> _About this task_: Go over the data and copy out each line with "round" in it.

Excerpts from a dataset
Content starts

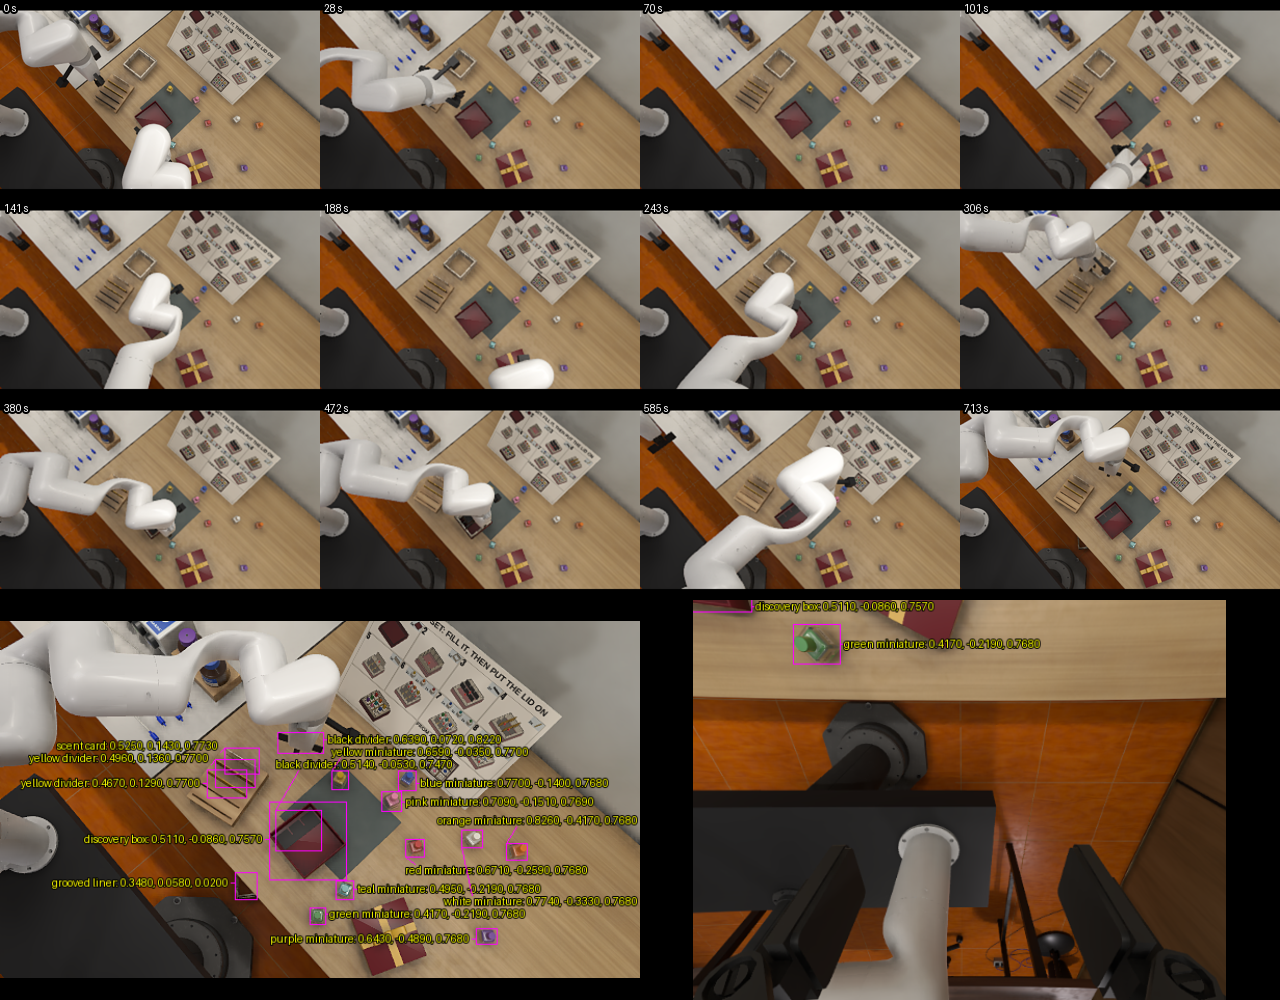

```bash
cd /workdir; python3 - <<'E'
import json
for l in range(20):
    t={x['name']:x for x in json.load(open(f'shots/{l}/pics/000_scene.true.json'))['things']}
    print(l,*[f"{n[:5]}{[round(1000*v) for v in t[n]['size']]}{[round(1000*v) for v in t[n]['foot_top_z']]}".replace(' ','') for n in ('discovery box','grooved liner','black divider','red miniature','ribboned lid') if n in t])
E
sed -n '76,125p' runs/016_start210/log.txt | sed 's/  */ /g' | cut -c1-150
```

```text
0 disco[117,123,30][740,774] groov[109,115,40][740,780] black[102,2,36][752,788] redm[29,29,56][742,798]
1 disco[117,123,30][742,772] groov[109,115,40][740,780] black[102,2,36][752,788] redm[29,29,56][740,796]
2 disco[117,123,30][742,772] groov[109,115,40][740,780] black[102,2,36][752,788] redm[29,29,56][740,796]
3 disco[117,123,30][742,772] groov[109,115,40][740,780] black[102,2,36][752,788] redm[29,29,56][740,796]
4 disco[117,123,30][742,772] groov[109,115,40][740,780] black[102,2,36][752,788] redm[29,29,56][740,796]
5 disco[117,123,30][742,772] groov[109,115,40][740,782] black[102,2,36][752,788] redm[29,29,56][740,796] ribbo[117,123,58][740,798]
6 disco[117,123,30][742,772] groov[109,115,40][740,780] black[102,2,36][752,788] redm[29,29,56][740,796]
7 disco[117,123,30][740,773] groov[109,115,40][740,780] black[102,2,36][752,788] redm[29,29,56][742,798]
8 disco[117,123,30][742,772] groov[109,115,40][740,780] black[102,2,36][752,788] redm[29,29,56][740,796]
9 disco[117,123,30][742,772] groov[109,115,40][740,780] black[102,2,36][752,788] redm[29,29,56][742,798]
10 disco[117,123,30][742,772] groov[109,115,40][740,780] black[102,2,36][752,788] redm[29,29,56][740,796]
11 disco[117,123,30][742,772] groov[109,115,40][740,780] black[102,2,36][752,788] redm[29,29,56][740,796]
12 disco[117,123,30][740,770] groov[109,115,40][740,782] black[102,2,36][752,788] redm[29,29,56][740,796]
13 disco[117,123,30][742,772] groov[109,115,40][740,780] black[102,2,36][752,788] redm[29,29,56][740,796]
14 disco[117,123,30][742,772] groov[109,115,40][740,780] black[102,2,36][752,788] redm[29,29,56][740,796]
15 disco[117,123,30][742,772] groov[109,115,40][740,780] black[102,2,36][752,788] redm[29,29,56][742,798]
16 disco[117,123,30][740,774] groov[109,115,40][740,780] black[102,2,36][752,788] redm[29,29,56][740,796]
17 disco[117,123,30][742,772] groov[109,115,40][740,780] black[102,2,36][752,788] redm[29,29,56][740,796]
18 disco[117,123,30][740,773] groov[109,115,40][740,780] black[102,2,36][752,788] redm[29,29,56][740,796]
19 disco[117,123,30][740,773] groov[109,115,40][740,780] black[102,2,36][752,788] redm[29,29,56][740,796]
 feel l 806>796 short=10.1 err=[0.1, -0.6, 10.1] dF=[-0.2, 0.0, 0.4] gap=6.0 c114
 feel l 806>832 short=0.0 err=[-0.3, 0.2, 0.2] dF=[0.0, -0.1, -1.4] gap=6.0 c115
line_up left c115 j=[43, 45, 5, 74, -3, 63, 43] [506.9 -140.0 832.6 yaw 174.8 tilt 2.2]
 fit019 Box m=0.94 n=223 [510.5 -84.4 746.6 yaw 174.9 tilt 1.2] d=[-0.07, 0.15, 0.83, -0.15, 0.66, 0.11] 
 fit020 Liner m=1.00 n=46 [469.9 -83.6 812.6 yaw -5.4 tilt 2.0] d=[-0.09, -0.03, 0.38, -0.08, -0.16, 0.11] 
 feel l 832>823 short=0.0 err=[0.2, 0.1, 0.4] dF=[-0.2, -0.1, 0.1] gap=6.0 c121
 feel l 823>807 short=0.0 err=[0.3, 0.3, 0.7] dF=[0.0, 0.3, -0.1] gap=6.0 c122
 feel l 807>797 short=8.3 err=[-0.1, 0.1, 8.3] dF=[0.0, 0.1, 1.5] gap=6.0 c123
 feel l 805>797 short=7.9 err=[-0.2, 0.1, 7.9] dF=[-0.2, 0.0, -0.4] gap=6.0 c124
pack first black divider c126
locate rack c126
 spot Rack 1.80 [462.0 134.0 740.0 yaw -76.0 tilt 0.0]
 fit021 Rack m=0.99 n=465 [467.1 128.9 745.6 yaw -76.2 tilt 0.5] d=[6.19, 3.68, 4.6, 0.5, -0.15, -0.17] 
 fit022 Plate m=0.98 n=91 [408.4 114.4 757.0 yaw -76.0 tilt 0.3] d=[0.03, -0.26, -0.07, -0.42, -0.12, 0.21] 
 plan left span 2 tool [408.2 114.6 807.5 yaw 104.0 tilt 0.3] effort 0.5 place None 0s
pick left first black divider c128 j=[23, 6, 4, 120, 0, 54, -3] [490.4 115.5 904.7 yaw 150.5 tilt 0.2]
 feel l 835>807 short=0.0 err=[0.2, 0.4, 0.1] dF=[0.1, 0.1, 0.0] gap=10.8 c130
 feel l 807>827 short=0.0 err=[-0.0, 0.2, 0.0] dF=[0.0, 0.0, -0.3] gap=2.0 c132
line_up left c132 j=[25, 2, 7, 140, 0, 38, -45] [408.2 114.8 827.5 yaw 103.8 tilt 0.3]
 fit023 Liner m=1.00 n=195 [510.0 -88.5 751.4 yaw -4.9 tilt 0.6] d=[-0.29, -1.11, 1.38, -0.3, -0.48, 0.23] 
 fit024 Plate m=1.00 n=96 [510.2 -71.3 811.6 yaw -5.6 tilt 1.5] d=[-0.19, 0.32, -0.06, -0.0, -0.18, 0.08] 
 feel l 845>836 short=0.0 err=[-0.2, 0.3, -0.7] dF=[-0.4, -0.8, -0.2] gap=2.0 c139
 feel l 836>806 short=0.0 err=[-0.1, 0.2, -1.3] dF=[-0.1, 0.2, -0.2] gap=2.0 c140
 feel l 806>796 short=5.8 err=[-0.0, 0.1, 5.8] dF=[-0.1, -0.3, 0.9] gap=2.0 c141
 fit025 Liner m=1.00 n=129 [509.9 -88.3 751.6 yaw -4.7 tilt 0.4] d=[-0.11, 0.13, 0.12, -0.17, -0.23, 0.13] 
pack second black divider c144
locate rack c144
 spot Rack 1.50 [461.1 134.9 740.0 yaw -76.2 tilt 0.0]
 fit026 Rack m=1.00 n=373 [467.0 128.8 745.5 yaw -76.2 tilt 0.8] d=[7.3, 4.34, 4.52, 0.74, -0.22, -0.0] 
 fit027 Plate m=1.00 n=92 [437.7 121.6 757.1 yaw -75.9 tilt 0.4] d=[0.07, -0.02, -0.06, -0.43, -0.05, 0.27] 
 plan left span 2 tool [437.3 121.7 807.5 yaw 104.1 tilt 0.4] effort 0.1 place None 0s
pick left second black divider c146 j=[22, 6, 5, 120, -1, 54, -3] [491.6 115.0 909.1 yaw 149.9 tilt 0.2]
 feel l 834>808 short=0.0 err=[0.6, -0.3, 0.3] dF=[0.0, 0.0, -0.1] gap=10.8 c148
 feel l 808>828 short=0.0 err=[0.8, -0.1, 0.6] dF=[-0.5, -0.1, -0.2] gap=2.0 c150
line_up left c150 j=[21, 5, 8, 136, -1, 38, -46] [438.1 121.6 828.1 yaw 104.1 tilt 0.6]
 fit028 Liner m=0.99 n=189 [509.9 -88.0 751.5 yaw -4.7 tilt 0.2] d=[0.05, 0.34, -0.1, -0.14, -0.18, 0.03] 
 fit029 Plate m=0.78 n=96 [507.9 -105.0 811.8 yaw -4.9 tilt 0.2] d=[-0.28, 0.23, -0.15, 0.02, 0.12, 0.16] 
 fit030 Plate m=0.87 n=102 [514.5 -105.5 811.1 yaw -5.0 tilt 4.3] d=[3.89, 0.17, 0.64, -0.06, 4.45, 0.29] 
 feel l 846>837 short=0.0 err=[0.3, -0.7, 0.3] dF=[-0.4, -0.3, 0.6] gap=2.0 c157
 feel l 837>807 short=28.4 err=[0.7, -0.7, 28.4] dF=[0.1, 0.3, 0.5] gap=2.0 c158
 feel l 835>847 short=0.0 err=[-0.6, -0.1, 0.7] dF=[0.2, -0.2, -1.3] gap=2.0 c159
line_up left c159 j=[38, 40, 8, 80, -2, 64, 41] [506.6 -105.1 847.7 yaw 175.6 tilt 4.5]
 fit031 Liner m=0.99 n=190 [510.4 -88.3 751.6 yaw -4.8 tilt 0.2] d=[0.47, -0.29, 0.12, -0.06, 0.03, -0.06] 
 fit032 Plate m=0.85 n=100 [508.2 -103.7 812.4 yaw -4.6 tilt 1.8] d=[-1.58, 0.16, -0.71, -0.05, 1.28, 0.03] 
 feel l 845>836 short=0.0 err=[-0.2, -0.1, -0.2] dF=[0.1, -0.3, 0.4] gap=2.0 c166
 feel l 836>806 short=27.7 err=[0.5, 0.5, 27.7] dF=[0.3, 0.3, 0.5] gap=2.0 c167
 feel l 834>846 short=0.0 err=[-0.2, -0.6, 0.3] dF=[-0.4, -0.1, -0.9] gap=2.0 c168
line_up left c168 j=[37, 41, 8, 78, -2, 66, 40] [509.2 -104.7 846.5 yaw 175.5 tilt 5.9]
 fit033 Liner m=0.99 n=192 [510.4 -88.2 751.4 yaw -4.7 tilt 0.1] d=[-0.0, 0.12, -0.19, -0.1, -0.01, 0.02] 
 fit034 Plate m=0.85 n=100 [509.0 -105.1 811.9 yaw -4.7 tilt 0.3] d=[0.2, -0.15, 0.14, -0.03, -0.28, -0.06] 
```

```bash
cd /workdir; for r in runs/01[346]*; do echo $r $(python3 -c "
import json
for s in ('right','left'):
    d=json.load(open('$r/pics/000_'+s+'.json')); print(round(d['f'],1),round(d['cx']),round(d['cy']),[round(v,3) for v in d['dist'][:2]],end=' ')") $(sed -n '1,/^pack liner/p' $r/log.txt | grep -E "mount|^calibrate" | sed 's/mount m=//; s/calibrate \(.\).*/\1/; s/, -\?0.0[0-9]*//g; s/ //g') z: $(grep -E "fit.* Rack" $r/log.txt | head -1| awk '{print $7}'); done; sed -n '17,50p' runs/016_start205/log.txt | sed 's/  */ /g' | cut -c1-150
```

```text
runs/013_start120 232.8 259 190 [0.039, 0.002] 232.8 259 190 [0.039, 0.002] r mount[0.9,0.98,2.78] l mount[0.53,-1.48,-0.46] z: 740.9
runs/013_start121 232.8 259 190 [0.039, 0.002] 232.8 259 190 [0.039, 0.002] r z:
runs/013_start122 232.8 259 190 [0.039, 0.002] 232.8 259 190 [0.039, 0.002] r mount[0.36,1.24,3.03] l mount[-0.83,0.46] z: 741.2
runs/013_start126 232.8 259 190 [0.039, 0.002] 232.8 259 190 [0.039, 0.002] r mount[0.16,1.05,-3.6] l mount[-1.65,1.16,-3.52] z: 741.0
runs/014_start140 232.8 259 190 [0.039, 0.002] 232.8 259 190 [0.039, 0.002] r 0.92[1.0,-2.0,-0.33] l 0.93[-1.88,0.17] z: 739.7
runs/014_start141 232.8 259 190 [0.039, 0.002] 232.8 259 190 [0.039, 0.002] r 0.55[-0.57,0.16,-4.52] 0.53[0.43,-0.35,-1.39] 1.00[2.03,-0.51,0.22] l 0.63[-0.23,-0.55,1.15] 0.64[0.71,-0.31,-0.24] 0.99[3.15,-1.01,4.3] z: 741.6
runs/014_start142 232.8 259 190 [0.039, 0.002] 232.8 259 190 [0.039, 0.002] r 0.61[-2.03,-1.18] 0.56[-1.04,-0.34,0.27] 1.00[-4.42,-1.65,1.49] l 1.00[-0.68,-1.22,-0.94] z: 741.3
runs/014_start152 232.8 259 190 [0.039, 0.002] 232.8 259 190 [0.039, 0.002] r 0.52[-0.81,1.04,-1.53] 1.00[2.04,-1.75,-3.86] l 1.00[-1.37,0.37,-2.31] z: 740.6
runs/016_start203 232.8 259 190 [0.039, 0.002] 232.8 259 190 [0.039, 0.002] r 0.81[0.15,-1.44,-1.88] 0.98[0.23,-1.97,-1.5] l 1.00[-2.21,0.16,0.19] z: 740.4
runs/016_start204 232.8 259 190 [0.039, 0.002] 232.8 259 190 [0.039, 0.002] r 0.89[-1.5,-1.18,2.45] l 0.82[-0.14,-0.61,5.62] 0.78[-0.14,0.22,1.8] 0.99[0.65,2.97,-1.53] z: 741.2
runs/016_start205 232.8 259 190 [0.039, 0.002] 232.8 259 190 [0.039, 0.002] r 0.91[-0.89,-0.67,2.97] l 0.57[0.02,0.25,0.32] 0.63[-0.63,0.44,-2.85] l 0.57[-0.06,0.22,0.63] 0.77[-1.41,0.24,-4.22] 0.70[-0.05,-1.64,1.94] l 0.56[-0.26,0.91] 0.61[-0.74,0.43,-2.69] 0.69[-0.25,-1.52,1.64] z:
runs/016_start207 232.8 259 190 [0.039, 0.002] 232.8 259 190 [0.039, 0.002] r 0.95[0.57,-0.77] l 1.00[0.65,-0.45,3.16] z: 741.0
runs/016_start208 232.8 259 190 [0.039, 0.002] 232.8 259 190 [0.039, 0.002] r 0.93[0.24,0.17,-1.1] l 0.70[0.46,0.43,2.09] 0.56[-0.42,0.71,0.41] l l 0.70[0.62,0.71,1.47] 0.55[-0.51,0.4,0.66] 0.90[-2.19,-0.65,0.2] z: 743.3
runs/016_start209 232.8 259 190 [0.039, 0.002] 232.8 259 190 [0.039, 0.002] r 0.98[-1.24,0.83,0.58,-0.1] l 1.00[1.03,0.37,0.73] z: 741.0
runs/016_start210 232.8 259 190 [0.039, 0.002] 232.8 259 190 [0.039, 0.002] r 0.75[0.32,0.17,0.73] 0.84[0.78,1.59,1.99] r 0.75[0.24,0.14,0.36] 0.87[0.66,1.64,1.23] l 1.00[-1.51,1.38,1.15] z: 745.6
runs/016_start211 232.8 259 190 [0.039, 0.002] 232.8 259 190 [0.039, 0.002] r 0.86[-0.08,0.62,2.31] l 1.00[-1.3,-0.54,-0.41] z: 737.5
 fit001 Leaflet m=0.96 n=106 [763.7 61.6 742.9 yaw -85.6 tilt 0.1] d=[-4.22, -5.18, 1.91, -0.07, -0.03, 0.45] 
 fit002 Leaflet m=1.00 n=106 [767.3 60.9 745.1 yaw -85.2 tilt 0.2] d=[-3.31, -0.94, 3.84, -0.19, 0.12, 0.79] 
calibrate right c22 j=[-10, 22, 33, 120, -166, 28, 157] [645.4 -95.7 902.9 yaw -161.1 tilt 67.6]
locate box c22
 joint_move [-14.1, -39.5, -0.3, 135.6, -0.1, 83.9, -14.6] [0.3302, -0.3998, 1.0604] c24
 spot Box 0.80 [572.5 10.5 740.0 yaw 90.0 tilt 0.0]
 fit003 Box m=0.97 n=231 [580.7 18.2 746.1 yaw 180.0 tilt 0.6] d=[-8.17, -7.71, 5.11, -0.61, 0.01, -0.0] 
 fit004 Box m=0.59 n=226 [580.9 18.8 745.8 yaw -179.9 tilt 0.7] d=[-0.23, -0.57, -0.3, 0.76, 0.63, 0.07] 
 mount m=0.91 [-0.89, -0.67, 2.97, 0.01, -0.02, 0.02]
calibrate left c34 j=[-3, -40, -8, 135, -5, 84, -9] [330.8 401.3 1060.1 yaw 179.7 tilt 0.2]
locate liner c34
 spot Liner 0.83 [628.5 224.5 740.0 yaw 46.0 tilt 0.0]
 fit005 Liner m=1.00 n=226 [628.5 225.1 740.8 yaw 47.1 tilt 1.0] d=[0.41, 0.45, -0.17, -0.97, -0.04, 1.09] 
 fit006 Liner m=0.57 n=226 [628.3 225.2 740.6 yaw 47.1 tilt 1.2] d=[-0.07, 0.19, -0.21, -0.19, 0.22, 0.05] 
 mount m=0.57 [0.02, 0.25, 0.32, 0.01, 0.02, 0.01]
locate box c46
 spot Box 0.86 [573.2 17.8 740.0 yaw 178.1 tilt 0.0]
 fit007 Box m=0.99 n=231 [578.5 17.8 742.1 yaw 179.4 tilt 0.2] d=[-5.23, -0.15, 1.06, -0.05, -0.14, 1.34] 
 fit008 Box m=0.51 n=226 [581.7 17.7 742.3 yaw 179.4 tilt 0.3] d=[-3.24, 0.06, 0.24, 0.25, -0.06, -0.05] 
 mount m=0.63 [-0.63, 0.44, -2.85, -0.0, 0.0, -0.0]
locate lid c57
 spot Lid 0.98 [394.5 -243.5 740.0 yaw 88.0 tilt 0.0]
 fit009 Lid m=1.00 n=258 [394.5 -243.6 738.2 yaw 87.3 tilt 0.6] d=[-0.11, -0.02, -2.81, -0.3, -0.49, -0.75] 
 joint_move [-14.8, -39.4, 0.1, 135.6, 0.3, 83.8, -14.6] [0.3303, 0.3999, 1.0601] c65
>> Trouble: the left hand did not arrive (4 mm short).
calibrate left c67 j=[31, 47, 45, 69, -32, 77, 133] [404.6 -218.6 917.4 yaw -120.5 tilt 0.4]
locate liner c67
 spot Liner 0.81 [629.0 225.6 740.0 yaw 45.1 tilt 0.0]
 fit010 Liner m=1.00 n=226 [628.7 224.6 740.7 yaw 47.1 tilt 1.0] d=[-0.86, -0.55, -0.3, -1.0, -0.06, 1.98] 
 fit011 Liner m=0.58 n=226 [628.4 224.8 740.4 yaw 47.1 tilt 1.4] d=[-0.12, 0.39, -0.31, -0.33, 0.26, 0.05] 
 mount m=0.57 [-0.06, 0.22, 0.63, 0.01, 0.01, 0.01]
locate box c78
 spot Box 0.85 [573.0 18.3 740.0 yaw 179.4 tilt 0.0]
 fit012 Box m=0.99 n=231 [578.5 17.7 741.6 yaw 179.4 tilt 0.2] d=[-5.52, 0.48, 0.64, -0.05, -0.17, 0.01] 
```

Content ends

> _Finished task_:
    print(l,*[f"{n[:5]}{[round(1000*v) for v in t[n]['size']]}{[round(1000*v) for v in t[n]['foot_top_z']]}".replace(' ','') for n in ('discovery box','grooved liner','black divider','red miniature','ribboned lid') if n in t])
    d=json.load(open('$r/pics/000_'+s+'.json')); print(round(d['f'],1),round(d['cx']),round(d['cy']),[round(v,3) for v in d['dist'][:2]],end=' ')") $(sed -n '1,/^pack liner/p' $r/log.txt | grep -E "mount|^calibrate" | sed 's/mount m=//; s/calibrate \(.\).*/\1/; s/, -\?0.0[0-9]*//g; s/ //g') z: $(grep -E "fit.* Rack" $r/log.txt | head -1| awk '{print $7}'); done; sed -n '17,50p' runs/016_start205/log.txt | sed 's/  */ /g' | cut -c1-150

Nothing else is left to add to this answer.